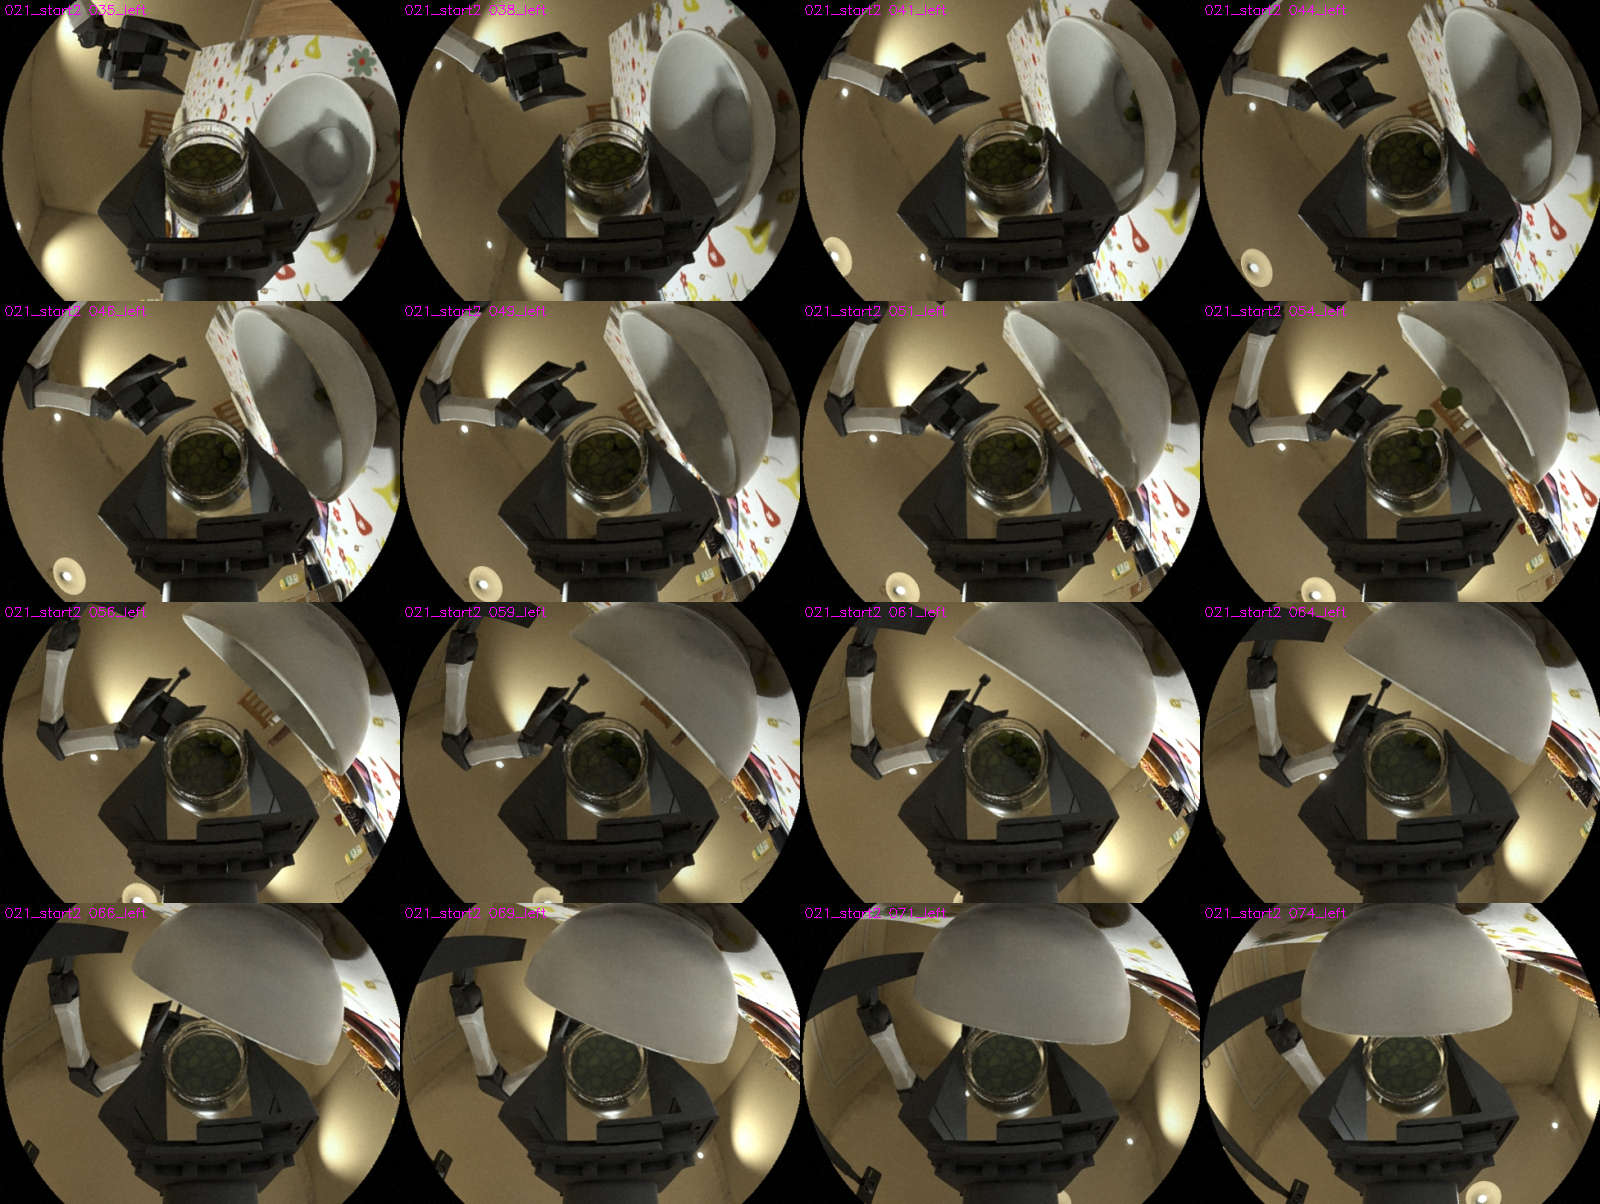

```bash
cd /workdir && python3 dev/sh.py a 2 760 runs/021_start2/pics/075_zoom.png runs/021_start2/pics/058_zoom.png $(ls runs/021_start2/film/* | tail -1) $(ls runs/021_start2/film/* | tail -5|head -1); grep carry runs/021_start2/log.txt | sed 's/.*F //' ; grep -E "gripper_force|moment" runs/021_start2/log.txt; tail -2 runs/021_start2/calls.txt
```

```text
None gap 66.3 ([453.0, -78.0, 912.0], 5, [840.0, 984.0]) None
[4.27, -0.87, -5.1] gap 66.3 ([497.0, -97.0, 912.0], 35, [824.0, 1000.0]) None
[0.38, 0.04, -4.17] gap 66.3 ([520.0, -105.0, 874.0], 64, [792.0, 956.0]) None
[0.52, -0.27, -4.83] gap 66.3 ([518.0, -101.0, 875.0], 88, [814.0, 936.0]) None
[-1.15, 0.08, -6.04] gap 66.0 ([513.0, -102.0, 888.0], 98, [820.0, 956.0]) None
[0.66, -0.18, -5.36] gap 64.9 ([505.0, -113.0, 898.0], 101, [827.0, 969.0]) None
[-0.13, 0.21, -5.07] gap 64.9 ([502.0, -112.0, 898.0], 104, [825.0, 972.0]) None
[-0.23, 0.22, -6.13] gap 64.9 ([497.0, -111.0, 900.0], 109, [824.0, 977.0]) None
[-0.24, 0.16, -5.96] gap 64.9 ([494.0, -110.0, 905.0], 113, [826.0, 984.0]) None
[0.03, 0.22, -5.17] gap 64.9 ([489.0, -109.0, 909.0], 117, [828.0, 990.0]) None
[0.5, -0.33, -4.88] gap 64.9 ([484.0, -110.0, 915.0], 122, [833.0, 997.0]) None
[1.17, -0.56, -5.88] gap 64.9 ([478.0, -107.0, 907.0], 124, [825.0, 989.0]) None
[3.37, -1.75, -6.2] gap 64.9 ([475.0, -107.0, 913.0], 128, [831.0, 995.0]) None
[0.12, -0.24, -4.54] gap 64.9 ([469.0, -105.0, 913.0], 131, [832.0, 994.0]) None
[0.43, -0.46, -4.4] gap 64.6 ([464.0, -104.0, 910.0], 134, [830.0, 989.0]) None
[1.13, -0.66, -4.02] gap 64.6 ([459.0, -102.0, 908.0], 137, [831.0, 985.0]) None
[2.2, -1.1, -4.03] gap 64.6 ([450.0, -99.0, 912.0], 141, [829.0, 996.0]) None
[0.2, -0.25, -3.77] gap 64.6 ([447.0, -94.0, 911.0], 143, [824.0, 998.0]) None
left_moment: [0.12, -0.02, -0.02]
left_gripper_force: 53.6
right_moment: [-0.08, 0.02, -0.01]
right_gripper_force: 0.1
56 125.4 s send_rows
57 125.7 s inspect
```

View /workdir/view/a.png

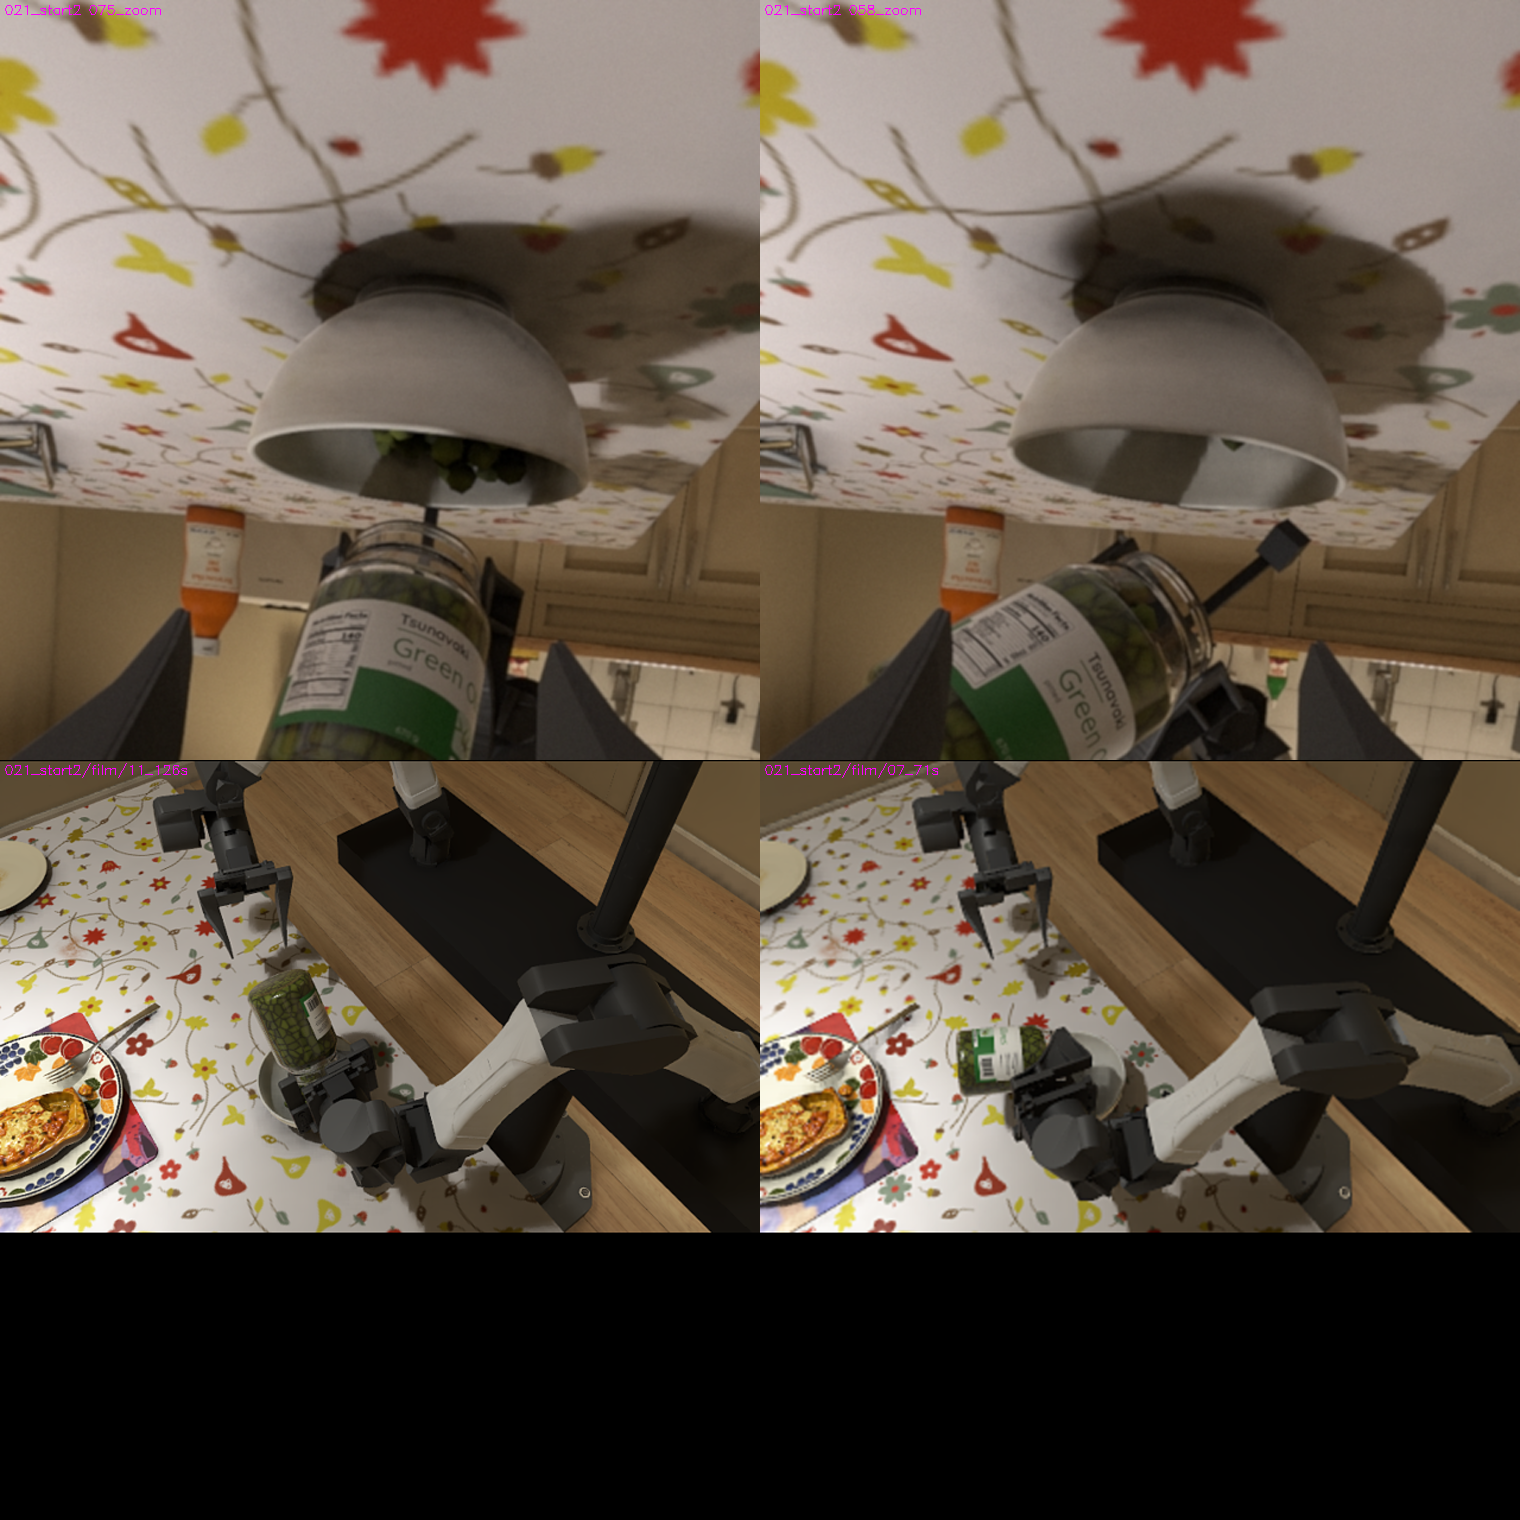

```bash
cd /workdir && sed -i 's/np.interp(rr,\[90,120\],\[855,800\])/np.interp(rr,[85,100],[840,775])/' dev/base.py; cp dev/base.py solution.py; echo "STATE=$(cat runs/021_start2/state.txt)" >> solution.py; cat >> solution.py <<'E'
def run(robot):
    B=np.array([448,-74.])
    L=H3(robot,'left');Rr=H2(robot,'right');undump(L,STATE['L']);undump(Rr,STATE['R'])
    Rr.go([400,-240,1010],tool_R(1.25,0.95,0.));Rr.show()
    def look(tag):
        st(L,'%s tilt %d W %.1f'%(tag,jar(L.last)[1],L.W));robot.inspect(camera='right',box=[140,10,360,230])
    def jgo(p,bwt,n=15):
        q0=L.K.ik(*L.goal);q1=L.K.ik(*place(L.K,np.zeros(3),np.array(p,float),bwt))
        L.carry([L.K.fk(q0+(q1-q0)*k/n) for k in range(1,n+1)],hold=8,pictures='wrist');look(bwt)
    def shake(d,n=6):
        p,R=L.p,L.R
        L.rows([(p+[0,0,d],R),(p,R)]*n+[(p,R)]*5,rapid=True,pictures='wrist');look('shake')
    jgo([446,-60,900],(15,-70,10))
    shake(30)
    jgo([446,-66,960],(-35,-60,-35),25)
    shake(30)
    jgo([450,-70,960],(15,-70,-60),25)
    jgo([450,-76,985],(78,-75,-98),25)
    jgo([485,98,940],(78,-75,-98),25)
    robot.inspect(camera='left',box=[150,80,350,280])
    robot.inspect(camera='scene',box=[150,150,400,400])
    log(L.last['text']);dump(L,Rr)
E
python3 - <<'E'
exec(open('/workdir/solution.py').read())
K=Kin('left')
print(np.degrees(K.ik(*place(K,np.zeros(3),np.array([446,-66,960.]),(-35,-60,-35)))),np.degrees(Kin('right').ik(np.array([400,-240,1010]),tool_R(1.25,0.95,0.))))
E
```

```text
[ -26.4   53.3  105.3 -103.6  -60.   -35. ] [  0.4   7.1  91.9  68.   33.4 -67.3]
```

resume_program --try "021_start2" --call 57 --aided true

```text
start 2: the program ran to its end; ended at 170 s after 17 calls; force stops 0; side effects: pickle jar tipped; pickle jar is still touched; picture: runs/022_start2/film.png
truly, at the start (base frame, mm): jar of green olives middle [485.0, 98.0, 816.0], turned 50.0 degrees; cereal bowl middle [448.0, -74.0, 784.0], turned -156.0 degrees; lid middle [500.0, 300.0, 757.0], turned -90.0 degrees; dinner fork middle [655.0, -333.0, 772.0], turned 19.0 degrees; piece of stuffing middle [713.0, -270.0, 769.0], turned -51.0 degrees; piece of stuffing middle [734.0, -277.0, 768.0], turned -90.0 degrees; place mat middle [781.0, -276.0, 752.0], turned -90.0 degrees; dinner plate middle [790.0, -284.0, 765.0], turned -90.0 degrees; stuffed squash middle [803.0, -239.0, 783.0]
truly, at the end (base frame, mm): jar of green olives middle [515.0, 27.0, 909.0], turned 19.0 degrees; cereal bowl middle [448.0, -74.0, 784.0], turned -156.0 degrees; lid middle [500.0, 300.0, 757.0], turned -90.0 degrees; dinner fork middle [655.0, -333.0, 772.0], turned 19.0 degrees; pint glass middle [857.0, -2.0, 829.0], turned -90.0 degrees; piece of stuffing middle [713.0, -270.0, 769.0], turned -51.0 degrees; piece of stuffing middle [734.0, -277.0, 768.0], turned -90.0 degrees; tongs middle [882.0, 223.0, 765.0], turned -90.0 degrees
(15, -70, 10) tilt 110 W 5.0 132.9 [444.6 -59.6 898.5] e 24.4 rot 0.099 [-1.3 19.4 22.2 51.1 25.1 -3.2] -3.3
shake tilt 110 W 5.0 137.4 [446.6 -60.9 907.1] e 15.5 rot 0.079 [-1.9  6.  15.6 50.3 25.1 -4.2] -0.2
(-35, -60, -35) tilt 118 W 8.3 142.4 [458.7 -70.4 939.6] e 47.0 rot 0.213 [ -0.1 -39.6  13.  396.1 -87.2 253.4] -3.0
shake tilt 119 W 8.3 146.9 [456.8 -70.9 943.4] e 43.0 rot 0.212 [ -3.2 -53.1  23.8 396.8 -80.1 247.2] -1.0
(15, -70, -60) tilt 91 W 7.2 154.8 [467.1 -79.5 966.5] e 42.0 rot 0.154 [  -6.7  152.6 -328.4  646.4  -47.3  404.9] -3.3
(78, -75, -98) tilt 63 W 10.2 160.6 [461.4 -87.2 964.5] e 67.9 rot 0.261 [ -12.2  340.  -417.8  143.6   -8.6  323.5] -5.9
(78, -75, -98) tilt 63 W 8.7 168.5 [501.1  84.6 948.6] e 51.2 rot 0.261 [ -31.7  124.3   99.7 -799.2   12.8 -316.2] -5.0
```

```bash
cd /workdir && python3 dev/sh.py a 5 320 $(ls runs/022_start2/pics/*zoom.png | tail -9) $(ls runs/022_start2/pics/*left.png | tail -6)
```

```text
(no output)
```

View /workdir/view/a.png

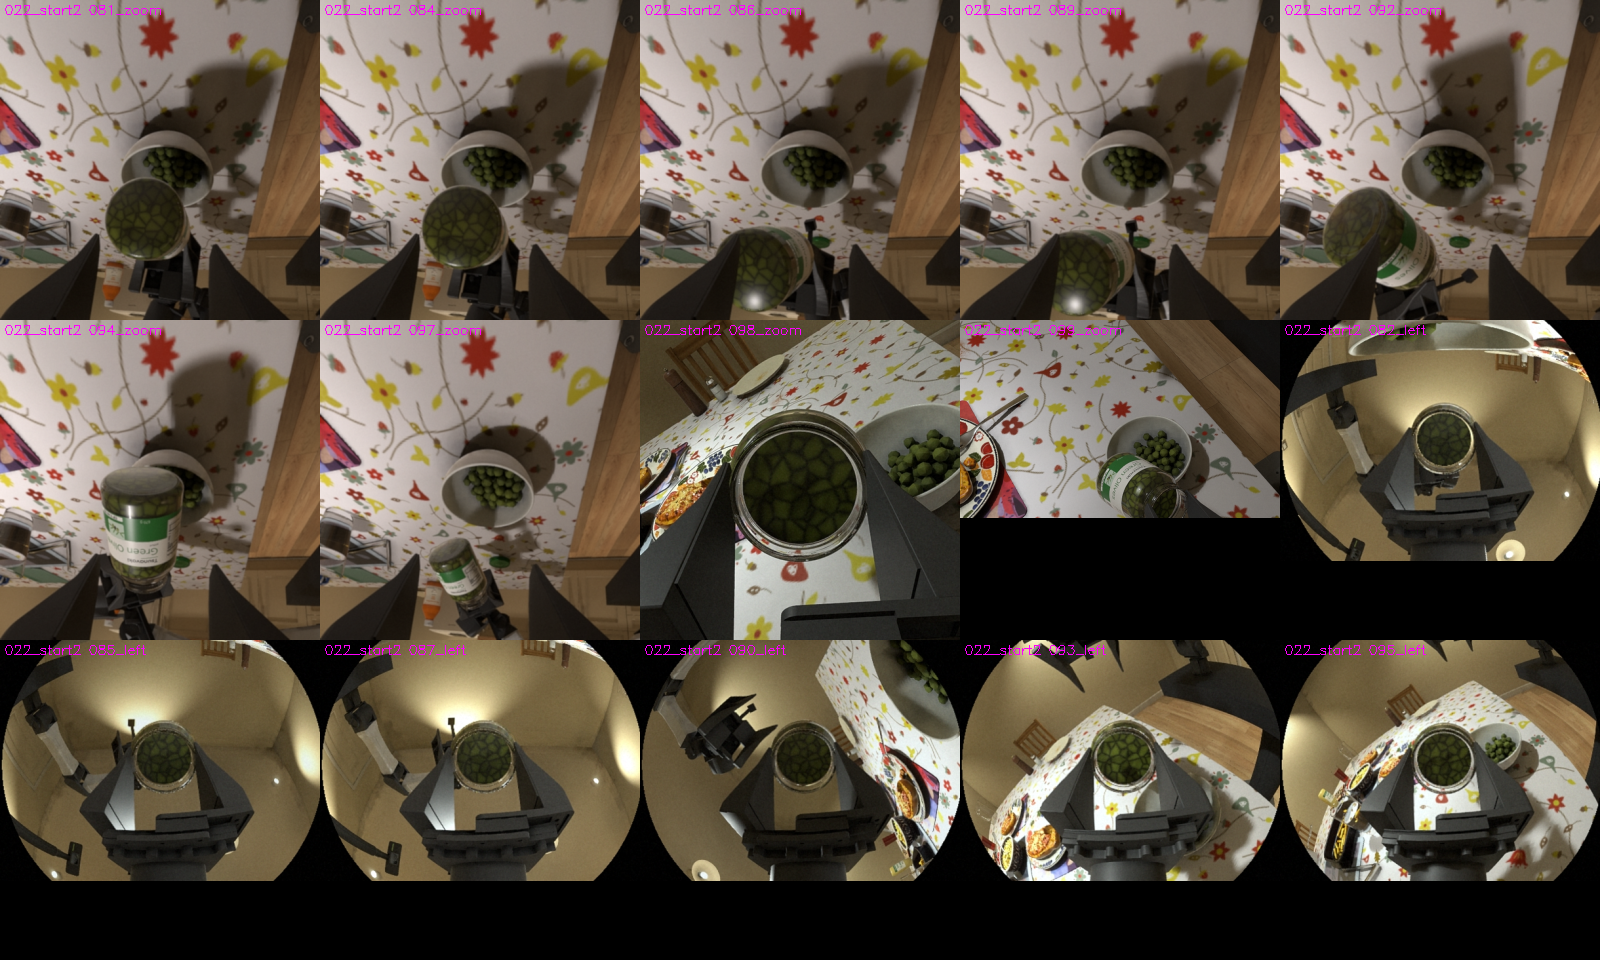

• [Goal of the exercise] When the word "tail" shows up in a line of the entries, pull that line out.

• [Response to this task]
cd /workdir && python3 dev/sh.py a 2 760 runs/021_start2/pics/075_zoom.png runs/021_start2/pics/058_zoom.png $(ls runs/021_start2/film/* | tail -1) $(ls runs/021_start2/film/* | tail -5|head -1); grep carry runs/021_start2/log.txt | sed 's/.*F //' ; grep -E "gripper_force|moment" runs/021_start2/log.txt; tail -2 runs/021_start2/calls.txt
cd /workdir && python3 dev/sh.py a 5 320 $(ls runs/022_start2/pics/*zoom.png | tail -9) $(ls runs/022_start2/pics/*left.png | tail -6)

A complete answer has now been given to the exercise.